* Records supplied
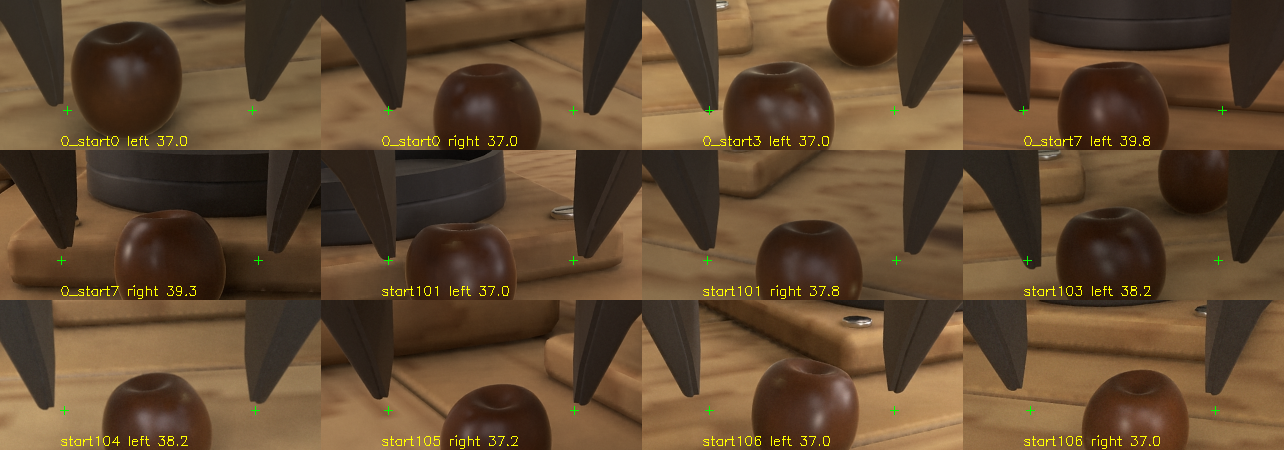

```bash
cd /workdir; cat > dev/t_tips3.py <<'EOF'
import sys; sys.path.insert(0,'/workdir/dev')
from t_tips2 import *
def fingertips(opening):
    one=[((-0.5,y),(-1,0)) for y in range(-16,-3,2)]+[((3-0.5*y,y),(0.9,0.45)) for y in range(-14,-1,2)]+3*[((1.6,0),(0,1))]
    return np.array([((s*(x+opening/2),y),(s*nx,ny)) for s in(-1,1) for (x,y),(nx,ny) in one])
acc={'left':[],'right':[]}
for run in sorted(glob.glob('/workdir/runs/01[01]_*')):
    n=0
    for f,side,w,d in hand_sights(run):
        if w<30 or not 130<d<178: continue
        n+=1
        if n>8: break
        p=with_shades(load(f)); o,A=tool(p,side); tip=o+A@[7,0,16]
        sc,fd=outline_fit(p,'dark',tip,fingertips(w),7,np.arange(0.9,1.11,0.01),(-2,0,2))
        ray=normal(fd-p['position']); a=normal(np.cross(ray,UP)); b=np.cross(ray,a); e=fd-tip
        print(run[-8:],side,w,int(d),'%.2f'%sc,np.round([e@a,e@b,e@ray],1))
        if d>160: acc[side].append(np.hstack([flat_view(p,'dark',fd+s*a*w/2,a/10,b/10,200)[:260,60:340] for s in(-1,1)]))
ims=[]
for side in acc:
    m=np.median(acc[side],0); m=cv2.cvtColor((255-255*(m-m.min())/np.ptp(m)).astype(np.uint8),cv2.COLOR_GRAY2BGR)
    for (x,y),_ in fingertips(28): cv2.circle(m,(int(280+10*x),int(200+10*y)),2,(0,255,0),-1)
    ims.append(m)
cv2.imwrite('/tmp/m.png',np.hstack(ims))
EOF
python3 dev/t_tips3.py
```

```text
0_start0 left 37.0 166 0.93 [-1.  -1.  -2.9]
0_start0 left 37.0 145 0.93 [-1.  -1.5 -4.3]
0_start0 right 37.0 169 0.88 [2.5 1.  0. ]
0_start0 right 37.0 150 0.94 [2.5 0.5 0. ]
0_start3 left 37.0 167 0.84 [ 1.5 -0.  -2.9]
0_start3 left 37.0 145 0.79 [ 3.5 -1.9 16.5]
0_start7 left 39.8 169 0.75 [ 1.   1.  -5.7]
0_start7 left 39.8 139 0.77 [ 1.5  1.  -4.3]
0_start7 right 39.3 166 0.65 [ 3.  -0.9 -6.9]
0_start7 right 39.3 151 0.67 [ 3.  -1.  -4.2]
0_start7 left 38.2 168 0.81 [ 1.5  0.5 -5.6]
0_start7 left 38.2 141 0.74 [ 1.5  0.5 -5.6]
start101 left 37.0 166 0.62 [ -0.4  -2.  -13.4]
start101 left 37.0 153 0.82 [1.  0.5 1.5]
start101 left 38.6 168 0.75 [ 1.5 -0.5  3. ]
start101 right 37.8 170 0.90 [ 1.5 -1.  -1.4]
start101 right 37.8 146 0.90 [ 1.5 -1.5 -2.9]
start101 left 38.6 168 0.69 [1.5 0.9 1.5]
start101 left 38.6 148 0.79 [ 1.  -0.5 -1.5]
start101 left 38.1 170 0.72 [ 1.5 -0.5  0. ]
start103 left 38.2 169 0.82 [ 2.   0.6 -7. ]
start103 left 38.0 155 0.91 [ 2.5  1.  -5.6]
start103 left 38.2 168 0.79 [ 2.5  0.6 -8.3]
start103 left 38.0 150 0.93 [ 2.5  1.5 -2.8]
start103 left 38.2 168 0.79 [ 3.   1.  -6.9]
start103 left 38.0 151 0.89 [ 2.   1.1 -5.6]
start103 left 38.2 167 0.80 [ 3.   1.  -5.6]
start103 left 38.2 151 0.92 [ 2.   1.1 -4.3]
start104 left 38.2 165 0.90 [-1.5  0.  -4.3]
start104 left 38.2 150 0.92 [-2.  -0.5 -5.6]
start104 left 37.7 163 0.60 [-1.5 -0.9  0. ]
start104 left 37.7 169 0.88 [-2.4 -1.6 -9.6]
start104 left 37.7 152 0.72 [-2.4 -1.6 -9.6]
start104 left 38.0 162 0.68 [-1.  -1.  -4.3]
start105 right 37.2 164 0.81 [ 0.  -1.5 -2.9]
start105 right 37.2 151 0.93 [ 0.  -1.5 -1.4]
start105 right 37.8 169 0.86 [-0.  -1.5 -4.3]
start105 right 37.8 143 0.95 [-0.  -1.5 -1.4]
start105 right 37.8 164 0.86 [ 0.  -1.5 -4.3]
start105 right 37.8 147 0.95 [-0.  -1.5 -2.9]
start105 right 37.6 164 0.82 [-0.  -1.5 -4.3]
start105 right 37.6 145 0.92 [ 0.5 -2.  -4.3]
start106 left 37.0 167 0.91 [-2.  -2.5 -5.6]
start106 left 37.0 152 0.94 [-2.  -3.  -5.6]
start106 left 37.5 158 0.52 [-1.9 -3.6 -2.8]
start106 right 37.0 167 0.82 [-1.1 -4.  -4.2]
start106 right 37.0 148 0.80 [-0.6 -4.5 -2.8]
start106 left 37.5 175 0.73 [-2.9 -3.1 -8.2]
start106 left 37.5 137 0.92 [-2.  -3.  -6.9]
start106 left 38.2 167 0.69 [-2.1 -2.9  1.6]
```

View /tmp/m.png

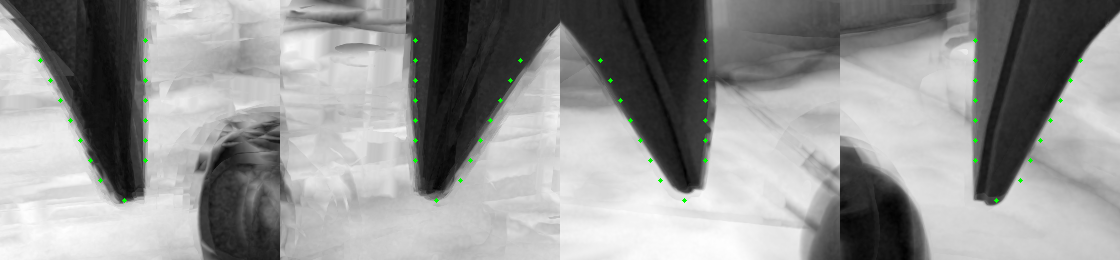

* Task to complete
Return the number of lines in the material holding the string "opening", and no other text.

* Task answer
2